Кризис власти

Нынешняя казахская элита (как общественный слой), которой в отличие от предыдущих двух первых поколений казахов — лидеров своего народа в XX веке судьбою была предоставлена возможность воспроизводить саму себя и которая с успехом пользовалась ею вплоть до конца столетия, начала формироваться практически на пустом месте в конце 30-х годов. Все, кто до того времени занимал лидирующие позиции, были репрессированы и уничтожены или отправлены на долгие годы, что называется, в места не столь отдаленные. А для тех, кто прошел через горнило репрессий и выжил, не могло быть и речи о возвращении себе прежней роли. Практически опыт и творческое наследие репрессированных поколений были преданы политической анафеме и оставались вне закона частью в течение двадцати лет, частью вплоть до начала девяностых годов.
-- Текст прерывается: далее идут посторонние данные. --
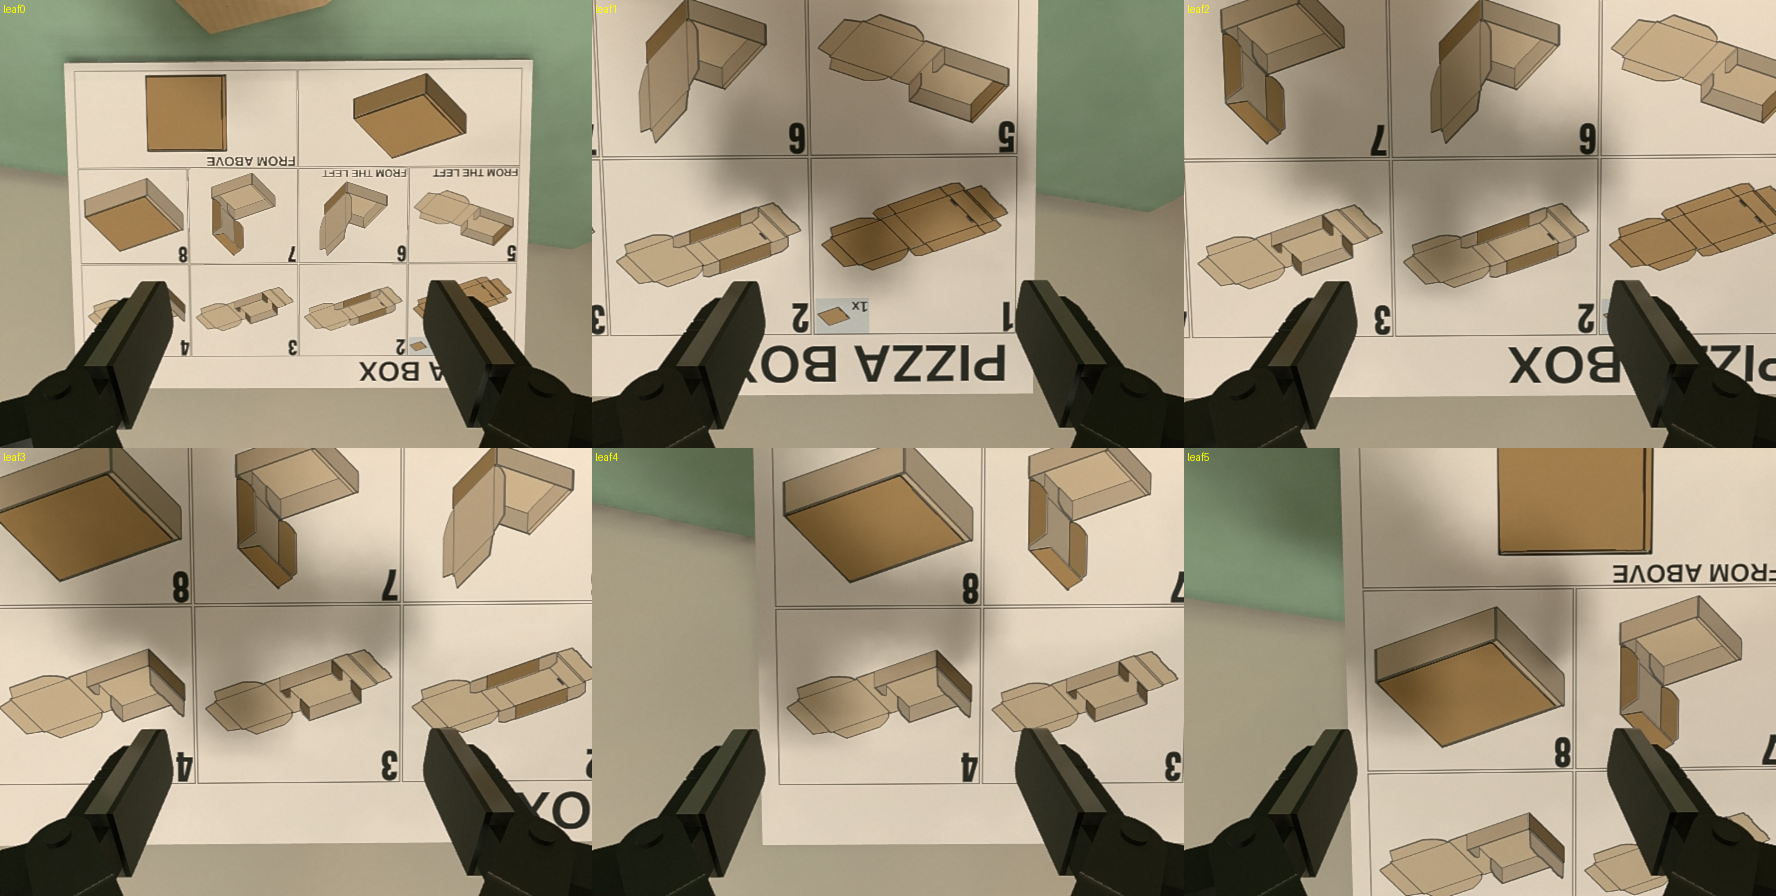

В условиях такой реальности казахское общество формально под началом административных и духовных лидеров третьего поколения, сформированного сверху волевым методом на базе контингента системы ликбеза и рабфака, пошло, разумеется, совсем другим путем. Фактически им управляли из Москвы и Алма-Аты представители державной администрации и духовности. Нацкадры же (как посредническое звено) компилировали то, что спускалось им, применительно к местным условиям и особенностям. Десятилетия такой практики начисто отучили их от самостоятельной работы, самостоятельных решений. Существующая поныне казахская элита имела исключительно благоприятные условия для самоутверждения. Но оказалось, что у нее изначально атрофирована способность к самосовершенствованию, поступательному развитию, прогрессу.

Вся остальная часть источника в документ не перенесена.